Dalam perkembangan lebih lanjut, karena persoalan manusia semakin kompleks maka
tidak semuanya dapat dijawab oleh filsafat secara memuaskan. Sebelum abad ke 17
ilmu pengetahuanadalah identik dengan filsafat. Pendapat tersebut sejalan dengan
pemikiran Van Peursen yang mengemukakan bahwa dahulu ilmu merupakan bagian dari
filsafat, sehingga definisi tentang ilmu bergantung pada sistem filsafat yang
dianut.
Dalam
perkembangan lebih lanjut, menurut Kunto Wibisono, filsafat itu sendiri telah
mengantarkan adanya suatu konfigurasi dengan menunjukkan bagaimana “pohon ilmu
pengetahuan” telah tumbuh mekar-bercabang secara subur. Masing-masing cabang melepaskan
diri dari batang filsafatnya, berkembang mandiri dan masing-masing mengikuti
metodologinya sendiri. Dengan demikian perkembangan ilmu pengetahuan semakin
lama semakin maju dengan munculnya ilmu-ilmu baru yang pada akhirnya
memunculkan pula sub-sub ilmu pengetahuan baru ke arah ilmu pengetahuan yanglebih
khusus lagi seperti spesialisasi-spesialisasi. Oleh karena itu tepatlah apa yang
dikmukakan Van Peursen, bahwa ilmu pengetahuan dapat dilihat sebagai suatu
sistem yang jalin menjalin dan taat asas (konsisten) dari ungkapan-ungkapan yang
sifat benar tidaknya dapat ditentukan. Terlepas dari macam pengelompokan atau
pembagian dalam ilmu pengetahuan sejak F. Bacon (1561-1626) mengembangkan
semboyannya “Knowledge Is Power”, dapat disinyalir bahwa peranan ilmu
pengetahuan terhadap kehidupan manusia baik individual maupun sosial menjadi
sangat menentukan. Karena itu implikasi yang timbul menurut Kunto Wibisono,
adalah bahwa ilmu yang satu sangat erat hubungannya dengan cabang ilmu yang
lain serta semakin kaburnya garis batas antara ilmu dasar –murni atau teoritis
dengan ilmu terapan atau praktis. Demi mengatasi gap antara ilmu yang satu
dengan ilmu yang lainnya, dibutuhkan suatu bidang ilmu yang dapat menjembatani
serta mewadahi perbedaan yang muncul. Oleh karena itu maka bidang filsafatlah
yang mampu mengatasi hal tersebut. Hal yang senada dengan pendapat Immanuel
Kant yang menyatakan bahwa filsafat merupakan disiplin ilmu yang mampu
menunjukkan batas-batas dan ruang lingkup pengetahuan manusia secara tepat.

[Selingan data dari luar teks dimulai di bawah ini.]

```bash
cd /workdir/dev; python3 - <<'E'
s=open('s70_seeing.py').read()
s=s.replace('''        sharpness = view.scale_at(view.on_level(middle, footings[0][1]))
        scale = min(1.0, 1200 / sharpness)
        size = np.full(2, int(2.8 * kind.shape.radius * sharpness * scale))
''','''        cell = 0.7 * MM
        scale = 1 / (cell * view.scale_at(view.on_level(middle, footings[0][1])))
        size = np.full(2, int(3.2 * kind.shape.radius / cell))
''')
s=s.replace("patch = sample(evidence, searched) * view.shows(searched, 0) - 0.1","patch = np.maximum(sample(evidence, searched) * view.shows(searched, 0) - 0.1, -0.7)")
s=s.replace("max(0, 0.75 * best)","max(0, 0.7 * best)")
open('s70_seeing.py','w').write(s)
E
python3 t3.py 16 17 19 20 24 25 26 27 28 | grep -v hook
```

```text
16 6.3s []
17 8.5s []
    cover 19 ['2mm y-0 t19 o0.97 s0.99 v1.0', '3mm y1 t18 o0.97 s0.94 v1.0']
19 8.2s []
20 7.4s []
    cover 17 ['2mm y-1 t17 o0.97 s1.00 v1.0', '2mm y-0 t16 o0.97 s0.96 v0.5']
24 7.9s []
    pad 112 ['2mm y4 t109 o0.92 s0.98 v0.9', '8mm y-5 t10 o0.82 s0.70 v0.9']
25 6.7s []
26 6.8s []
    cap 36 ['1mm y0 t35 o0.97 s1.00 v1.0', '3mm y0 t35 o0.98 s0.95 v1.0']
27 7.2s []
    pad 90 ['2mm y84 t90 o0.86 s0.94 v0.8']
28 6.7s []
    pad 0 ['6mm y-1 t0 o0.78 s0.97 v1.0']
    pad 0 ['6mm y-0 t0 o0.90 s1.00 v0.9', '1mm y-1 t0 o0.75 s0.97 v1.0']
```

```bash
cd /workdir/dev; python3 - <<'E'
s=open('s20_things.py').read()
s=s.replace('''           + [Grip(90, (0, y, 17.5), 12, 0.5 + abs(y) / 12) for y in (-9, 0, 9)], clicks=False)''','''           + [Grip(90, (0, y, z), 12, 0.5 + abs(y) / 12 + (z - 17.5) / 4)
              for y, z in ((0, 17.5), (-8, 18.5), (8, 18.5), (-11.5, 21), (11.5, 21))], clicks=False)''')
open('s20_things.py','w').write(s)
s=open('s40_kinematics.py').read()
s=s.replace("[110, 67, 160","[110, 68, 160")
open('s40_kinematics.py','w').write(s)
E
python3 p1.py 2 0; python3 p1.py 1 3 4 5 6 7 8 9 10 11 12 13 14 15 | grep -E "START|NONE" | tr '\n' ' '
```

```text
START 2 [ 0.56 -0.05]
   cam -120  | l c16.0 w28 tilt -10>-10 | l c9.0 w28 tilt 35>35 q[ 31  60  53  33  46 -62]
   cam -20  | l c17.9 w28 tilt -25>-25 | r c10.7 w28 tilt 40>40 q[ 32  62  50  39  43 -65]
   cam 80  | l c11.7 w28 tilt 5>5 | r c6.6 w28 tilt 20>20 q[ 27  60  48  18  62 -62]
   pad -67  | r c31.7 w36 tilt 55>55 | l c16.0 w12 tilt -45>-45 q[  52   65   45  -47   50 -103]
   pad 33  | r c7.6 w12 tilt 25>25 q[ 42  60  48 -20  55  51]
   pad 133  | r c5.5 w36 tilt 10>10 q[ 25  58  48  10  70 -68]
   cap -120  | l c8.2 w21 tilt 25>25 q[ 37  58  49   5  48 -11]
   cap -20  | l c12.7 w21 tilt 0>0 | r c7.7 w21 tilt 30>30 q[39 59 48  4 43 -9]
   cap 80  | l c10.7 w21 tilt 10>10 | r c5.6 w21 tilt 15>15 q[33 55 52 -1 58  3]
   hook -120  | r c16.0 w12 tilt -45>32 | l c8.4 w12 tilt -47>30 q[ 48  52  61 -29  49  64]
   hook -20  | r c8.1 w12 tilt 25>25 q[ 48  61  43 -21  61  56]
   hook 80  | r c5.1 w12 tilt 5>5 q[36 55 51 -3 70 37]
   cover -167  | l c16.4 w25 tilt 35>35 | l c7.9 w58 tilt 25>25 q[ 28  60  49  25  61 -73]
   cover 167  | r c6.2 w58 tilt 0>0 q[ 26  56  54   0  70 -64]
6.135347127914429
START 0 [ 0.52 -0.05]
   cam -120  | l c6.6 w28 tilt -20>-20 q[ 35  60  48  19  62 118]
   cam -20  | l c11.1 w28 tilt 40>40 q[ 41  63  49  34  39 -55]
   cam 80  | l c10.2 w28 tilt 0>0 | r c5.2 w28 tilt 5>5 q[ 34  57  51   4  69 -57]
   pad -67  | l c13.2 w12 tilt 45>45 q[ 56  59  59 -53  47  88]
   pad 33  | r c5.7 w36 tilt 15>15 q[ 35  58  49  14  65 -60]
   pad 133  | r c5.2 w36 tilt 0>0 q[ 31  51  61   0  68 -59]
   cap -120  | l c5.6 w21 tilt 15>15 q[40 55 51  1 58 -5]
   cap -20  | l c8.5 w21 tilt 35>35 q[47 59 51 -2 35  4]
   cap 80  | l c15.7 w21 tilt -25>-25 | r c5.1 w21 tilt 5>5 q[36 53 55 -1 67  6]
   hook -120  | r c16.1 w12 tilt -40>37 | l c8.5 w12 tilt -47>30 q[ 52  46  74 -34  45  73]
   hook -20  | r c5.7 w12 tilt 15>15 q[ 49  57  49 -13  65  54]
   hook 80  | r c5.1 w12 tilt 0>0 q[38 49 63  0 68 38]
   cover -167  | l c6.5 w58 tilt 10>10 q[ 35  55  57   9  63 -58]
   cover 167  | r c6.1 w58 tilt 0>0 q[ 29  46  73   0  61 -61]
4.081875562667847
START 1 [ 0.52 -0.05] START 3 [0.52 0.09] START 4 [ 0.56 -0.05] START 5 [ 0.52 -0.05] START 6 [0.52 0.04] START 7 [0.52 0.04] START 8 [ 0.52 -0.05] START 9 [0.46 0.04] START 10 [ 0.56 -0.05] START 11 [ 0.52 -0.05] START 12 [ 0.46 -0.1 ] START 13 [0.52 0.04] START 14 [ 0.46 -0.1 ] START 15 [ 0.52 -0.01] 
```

Lebih lanjut Kunto Wibisono menyatakan karena pengetahuan ilmiah atau ilmu
merupakan “a higher level of knowledge”, maka lahirlah filsafat ilmu
sebagai penerusan pengembangan filsafat pengetahuan. Filsafat ilmu sebagai
cabang filsafat menempatkan objek sasarannya: Ilmu Pengetahuan. Bidang garapan
filsafat ilmu terutama diarahkan pada komponen-komponen yang menjadi tiang
penyangga bagi eksistensi ilmu yaitu: ontologi, epistemologi dan aksiologi. Hal
ini didukung oleh Israel Scheffler yang berpendapat bahwa filsafat ilmu mencari
pengetahuan umum tentang ilmu atau tentang dunia sebagaimana ditunjukkan ilmu. Interaksi
antara ilmu dan filsafat mengandung arti bahwa filsafat dewasa ini tidak dapat
berkembang dengan baik jika terpisah dengan ilmu. Ilmu tidak dapat tumbuh
dengan baik tanpa kritik dari filsafat. Dengan menutup ungkapan dari Michael
Whiteman, bahwa ilmu kealaman persoalannya dianggap bersifat ilmiah karena terlibat
dengan persoalan-persoalan filsafati sehingga memisahkan satu dari yang lain
adalah tidak mungkin. Sebaliknya banyak persoalan filsafati, sekarang banyak
memerlukan landasan pengetahuan ilmiah supaya argumentasi menjadi benar. Keterkaitan
filsafat dengan ilmu menjadikan konsep ini menjadi suatu kesatuan utuh yakni
konsep filsafat ilmu. Menurut The Liang Gie, Filsafat Ilmu, adalah segenap
pemikiran reflektif terhadap persoalan-persoalan mengenaisegala hal yang
menyangkut landasan ilmu maupun hubungan ilmu dengan segala hal yang menyangkut
landasan ilmu maupun hubungan ilmu dengan segala segi dari kehidupan manusia.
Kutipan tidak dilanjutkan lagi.